Benoit Henrion 01/07/2010 21:11



merci!



michel 30/06/2010 23:04



Salut Benoit,


bravo pour ce superbe reportage.


On attend la suite avec impatience ...


Michel



Benoit Henrion 01/07/2010 08:40



merci michel! la suite en fin de semaine. j'espère que tu as pu voir des choses, les flamands au parc peut-être?



Cécile Ramaekers 29/06/2010 10:13



  j'ai l'impression de me répéter mais quelles sublimes, fantastiques photos !!! J'ADORE ! J'aime particulièrement
celles où il se "casse" le cou, où il se muscle les ailes, où on peut voir la différence de tailles entre les sexes, où il se font un bisou, où il se "prend le bec"...

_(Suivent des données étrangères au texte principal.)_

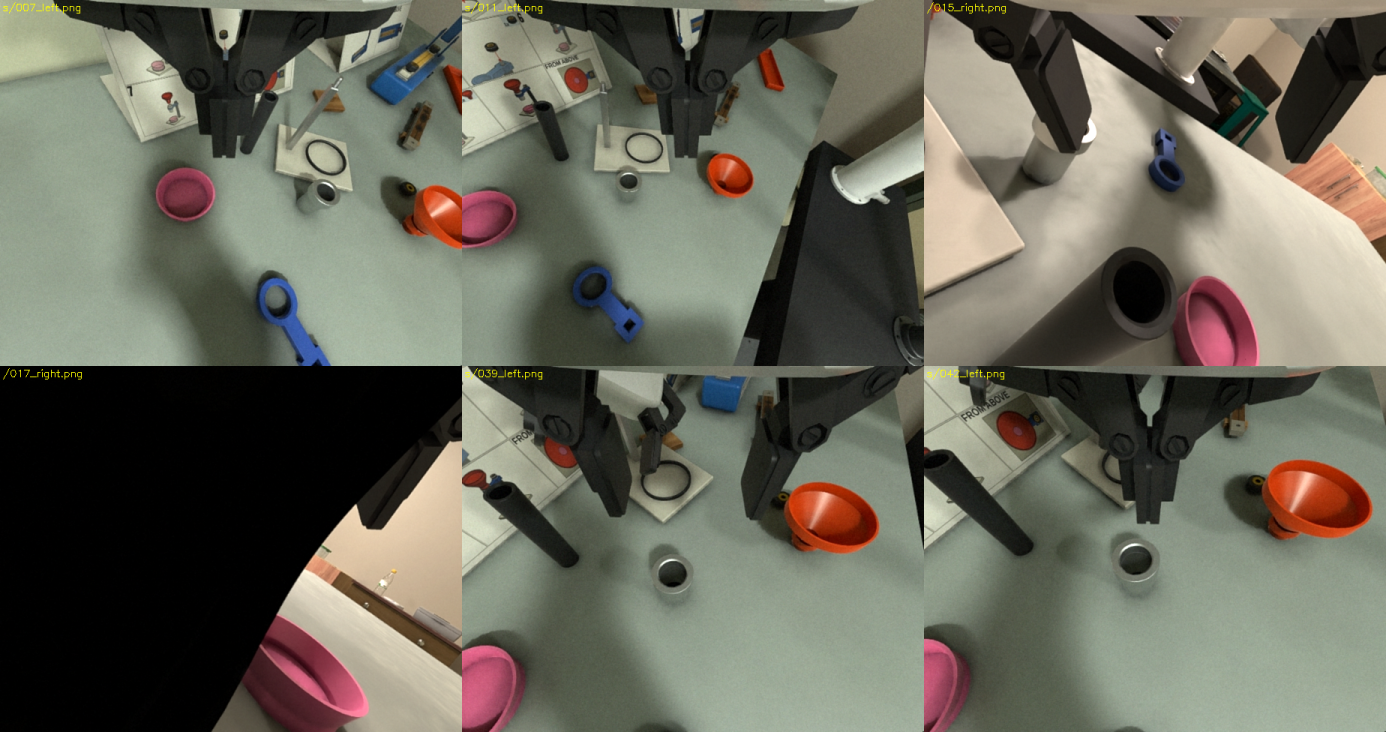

Il est clair que si nous avions leur vision, bien des choses ne pourraient plus nous échapper (on ne pourrait plus dire "ah je ne l'avais pas vu ;) )
A vitesse comparable, je préfère nettement admirer un vol en piqué de pélerins que la formule 1 haha


Chez moi, à Bruxelles, ces rapaces extraordinaires s'en sortent plutôt bien au niveau nidification, de plus en plus de sites sont utilisés et ce, même en plein centre ville (St Gudule) où des
caméras ont même été installées pour suivre l'évolution et où un bus d'information et des gens sont mis à dispositions pour répondre aux questions des admirateurs. Mais je préfère de loin, le
site de vos photos (un peu plus naturel je vais dire).


Il est intéressant de décortiquer les restes des repas du pélerin...à Bxl, on a vu que le couple de la cathédrale apprécie les marouettes!!! Le rapace a plus de chances que nous de dénicher cet
oiseau rare! Mais cela dit, s'il figure au menu cela veut dire que cette espèce se porte aussi mieux qu'autrefois.


A bientôt et merci pour ces superbes images (et commentaires)



Benoit Henrion 29/06/2010 17:28



merci pour ce beau message plein d'encouragements! et c'est intéressant d'avoir des nouvelles des pèlerins belges et de leur menu!